Silane-modified MXene/PVA hydrogel for enhanced streaming vibration potential in high-performance flexible triboelectric nanogenerators

Abstract

To meet the growing demand for flexible, self-powered, and portable electronic devices—vital for advancing soft robots, electronic skins, and energy-harvesting technologies—we've refined our approach to creating polyvinyl alcohol (PVA) modulating polyethylene glycol (PEG) to facilitate cation movement along polymer chains, significantly boosting the hydrogel's performance in triboelectric nanogenerators (PPh TENG), which is further enhanced by adding with layered Ti3C2 nanosheets, serving as ionic conductors. These nanosheets introduce an efficient electrostatic mechanism known as the streaming vibration potential (SVP), significantly augmenting the device's functionality.
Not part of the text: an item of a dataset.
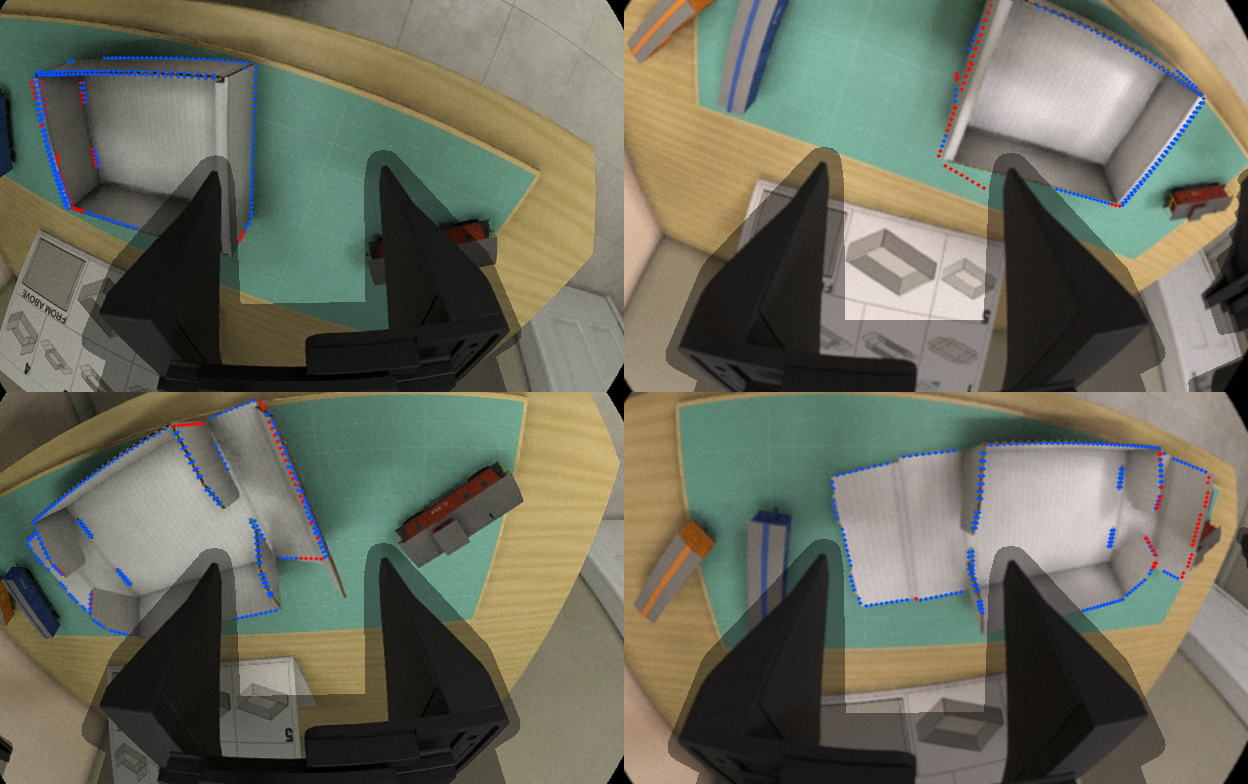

Moreover, we used 3-chloropropyltrimethoxysilane (CPTMS) and 1 H, 1 H, 2 H, 2 H-perfluorooctyltriethoxysilane (FOTS) to modify the surface of MXene nanosheets to fabricate Cl-MXene and F-MXene hydrogel TENGs, as named by Cl-MPPh and F-MPPh TENGs, respectively. The SVP effect is enhanced by these modified MXene nanosheets in the hydrogel, which is more substantial than unmodified MXene nanosheets. This is attributed to the higher charge density in the electric double layer formed between the MXene nanosheets and water. The Cl-MPPh and F-MPPh TENGs demonstrate open-circuit voltages of 190 V and 212 V, respectively. Our theoretical calculations show a marked increase in the distribution of electric potential. This increase occurs on both sides of the MXene nanosheets as water molecules move through them. The F-MPPh TENG exhibits exceptional sensitivity to mechanical stimuli, which holds promising potential for integration into motion sensors designed to monitor human body movements, including the bending of elbows and wrists.